Webb, D. (2010) Thinking About Suicide: Contemplating and comprehending the urge to die, PCCS Books: Ross-on-Wye


Endnotes

[2] I know of no studies that examine the efficacy and/or safety of involuntary hospitalisation and/or forced treatment for the purpose of preventing suicide.  There are some studies that look at the efficacy and safety of community based involuntary treatment, which are worth mentioning even though suicide prevention is not one of the variables investigated:

a)      “Compulsory community and involuntary outpatient treatment for people with severe mental disorders (Review)” by Kisely SR, Campbell LA, Preston NJ, Cochrane Collaboration (2011) concluded that  there is “little evidence that compulsory community treatment have a positive effect on outcomes such as hospital admissions, length of stay or compliance with medication”.

b)       “International experiences of using community treatment orders” (2007), commissioned by the UK Department of Health and undertaken by the Institute of Psychiatry, King’s College, University of London, is perhaps the most exhaustive review of the evidence on the efficacy and safety of community based involuntary treatment.  The first dot-point in its Executive Summary states “It is not possible to state whether community treatments orders (CTOs) are beneficial or harmful to patients” (p 7).  The report is available online at: www.dh.gov.uk/en/Publicationsandstatistics/Publications/PublicationsPolicyAndGuidance/DH_072730

Another study worth mentioning is “Do nations’ mental health policies, programs and legislation influence their suicide rates? An ecological study of 100 countries” by Burgess et al, published in the Australian and New Zealand Journal of Psychiatry (2004).  The objective of the study was “To test the hypothesis that the presence of national mental health policies, programs and legislation would be associated with lower national suicide rates.”  The results, however, were that “Contrary to the hypothesized relationship, the study found that after introducing mental health initiatives (with the exception of substance abuse policies), countries’ suicide rates rose”.  The authors then speculate on why they got this unanticipated result and clearly further investigation is required, but it is surprising that such an alarming result does not appear to have been followed up anywhere in the world.

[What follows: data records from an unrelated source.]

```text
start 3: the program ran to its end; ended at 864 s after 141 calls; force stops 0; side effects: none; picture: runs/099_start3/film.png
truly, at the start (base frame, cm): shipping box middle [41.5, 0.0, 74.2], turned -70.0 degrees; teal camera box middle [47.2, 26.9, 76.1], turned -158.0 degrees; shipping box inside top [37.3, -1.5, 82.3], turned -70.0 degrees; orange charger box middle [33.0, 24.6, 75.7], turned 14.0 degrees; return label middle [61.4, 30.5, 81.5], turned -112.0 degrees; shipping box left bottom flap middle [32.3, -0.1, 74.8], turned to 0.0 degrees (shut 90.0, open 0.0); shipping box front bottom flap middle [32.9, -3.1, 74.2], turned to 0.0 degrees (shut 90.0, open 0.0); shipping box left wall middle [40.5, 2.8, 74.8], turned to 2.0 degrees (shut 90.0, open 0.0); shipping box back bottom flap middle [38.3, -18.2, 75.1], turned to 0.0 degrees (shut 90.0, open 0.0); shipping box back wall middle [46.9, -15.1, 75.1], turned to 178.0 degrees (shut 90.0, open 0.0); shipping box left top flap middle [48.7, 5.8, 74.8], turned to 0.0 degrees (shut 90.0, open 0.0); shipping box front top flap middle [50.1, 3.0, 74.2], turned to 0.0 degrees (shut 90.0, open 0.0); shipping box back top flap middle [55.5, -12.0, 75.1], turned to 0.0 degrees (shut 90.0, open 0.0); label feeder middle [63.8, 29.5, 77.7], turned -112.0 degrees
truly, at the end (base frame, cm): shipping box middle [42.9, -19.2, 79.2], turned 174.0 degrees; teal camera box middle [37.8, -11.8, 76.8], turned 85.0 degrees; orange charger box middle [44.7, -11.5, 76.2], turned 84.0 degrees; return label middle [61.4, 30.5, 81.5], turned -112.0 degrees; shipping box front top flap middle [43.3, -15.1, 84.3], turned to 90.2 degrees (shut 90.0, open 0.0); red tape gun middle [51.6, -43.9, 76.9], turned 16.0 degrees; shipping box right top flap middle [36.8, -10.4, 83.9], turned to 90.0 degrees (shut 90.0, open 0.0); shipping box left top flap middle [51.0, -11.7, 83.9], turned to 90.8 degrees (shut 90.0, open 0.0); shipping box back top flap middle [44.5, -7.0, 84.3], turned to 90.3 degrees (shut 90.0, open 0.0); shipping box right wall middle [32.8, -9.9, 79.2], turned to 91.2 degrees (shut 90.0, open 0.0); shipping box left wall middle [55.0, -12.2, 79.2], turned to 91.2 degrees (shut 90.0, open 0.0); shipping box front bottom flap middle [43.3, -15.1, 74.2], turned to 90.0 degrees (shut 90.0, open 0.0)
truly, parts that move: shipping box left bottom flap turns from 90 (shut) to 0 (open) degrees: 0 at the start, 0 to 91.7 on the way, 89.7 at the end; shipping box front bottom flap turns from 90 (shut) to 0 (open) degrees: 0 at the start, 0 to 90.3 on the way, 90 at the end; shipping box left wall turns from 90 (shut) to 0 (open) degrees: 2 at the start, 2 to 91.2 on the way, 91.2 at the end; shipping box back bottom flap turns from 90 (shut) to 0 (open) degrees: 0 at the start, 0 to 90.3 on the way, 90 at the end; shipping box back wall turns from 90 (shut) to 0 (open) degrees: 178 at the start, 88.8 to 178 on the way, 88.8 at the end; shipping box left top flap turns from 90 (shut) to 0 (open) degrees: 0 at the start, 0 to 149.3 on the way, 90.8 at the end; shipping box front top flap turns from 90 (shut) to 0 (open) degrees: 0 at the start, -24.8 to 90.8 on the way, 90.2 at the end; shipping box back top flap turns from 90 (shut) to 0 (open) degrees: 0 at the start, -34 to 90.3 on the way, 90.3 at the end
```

[3] A recent example in Europe of medical dogma dominating suicide prevention can be seen in a current document from the EC-led European Pact for Mental Health and Well-Being –  Wahlbeck K. & Mäkinen M. (Eds). (2008). Prevention of depression and suicide. Consensus paper. Luxembourg: European Communities – which asserts that “Suicide is primarily an outcome of untreated depressive illness”.  Although many people do believe this to be true, many others do not, so it is extraordinary to see a statement like this in a document that claims to be a “Consensus Paper”.